And now, that cable is live.
Called “Faster,” the $300 million project involved laying a cable across 5,000 miles of ocean, between the West Coast of the U.S. and Japan. This will then link up with neighboring cable systems already in place to improve the network beyond Japan to other locations throughout Asia. On the U.S. side, the cable will connect to networks in Los Angeles, San Francisco, Portland, and Seattle. System supplier NEC said the project was being undertaken “in order to address the intense traffic demands for broadband, mobile, applications, content and enterprise data exchange on the trans-Pacific route.”
A couple years ago, Google’s Urs Hölzle said the undersea cable was vital to help keeps its products fast and reliable, “whether it’s for the more than a billion Android users or developers building products on Google Cloud Platform.” The cable actually launched pretty close to on schedule, as the project was slated to go into operation in spring of 2016. The six-fiber pair cable also lived up to its data capacity promise of 60 terabits per second – that’s about 10 million times faster than your cable modem.
Google has said that this dedicated cable will allow for “faster data transfers and reduced latency as GCP customers deliver their applications and information to customers around the globe,” which will come particularly in handy for future operations (like the launch of its Google Cloud Platform East Asia region in Tokyo).
The Faster network also connects Japan and Taiwan, though the main focus is between the U.S. and Japan.
Besides Google, the project also involves investment from a number of Asia-based firms, including China Mobile International, China Telecom Global, Global Transit, KDDI, and SingTel.

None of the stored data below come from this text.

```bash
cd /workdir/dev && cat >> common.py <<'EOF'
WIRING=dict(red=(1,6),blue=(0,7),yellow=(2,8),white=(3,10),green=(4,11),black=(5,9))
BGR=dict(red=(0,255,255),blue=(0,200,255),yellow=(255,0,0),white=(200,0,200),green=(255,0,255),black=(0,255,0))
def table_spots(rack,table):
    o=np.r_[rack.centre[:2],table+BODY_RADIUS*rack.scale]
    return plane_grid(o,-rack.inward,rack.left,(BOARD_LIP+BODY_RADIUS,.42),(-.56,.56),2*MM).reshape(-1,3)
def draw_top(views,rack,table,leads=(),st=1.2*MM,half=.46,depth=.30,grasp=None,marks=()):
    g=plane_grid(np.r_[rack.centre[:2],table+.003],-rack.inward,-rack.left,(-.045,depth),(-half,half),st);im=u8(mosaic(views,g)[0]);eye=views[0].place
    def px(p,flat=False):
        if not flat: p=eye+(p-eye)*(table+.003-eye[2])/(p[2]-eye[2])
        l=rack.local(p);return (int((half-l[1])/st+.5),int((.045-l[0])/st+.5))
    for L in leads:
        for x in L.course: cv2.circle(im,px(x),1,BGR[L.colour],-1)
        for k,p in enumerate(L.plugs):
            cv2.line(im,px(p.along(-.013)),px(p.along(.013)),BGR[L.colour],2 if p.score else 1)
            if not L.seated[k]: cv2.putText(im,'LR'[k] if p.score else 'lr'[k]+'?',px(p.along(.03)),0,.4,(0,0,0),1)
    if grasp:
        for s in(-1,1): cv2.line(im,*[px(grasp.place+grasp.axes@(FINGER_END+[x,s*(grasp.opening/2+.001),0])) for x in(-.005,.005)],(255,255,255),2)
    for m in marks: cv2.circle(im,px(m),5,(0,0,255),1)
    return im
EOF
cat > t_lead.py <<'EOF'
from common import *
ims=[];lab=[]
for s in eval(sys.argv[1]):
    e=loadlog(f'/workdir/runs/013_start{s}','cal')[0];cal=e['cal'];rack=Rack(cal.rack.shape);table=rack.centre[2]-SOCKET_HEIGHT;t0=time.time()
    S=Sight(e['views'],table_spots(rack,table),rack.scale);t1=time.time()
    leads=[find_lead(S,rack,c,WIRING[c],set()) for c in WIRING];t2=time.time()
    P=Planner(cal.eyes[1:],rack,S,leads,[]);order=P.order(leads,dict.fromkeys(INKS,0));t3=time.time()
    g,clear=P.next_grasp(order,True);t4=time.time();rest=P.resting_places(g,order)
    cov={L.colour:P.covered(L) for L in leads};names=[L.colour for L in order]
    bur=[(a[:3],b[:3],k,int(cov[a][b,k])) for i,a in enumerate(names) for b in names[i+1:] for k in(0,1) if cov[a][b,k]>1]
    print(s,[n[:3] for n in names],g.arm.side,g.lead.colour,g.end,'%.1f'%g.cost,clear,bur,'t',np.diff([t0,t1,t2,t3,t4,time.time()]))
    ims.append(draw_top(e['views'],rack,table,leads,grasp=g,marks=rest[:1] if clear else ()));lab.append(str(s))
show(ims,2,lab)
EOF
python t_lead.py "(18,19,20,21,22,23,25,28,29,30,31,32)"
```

Chairman of the Faster executive committee, Woohyong Choi, said the new cables would “form an important infrastructure that helps run global Internet and communications,” adding that the new technology will benefit “all users of the global Internet.”
Google has invested in such undersea cable projects before, in 2008 laying one to Japan, and in 2011 helping to build one between Japan and a number of Southeast Asian nations. With its business built around the web, Google is, of course, more than happy to put money into such ventures. It’s also working to improve broadband speeds in U.S. cities, and has various projects on the go to bring Internet access to remote areas around the world.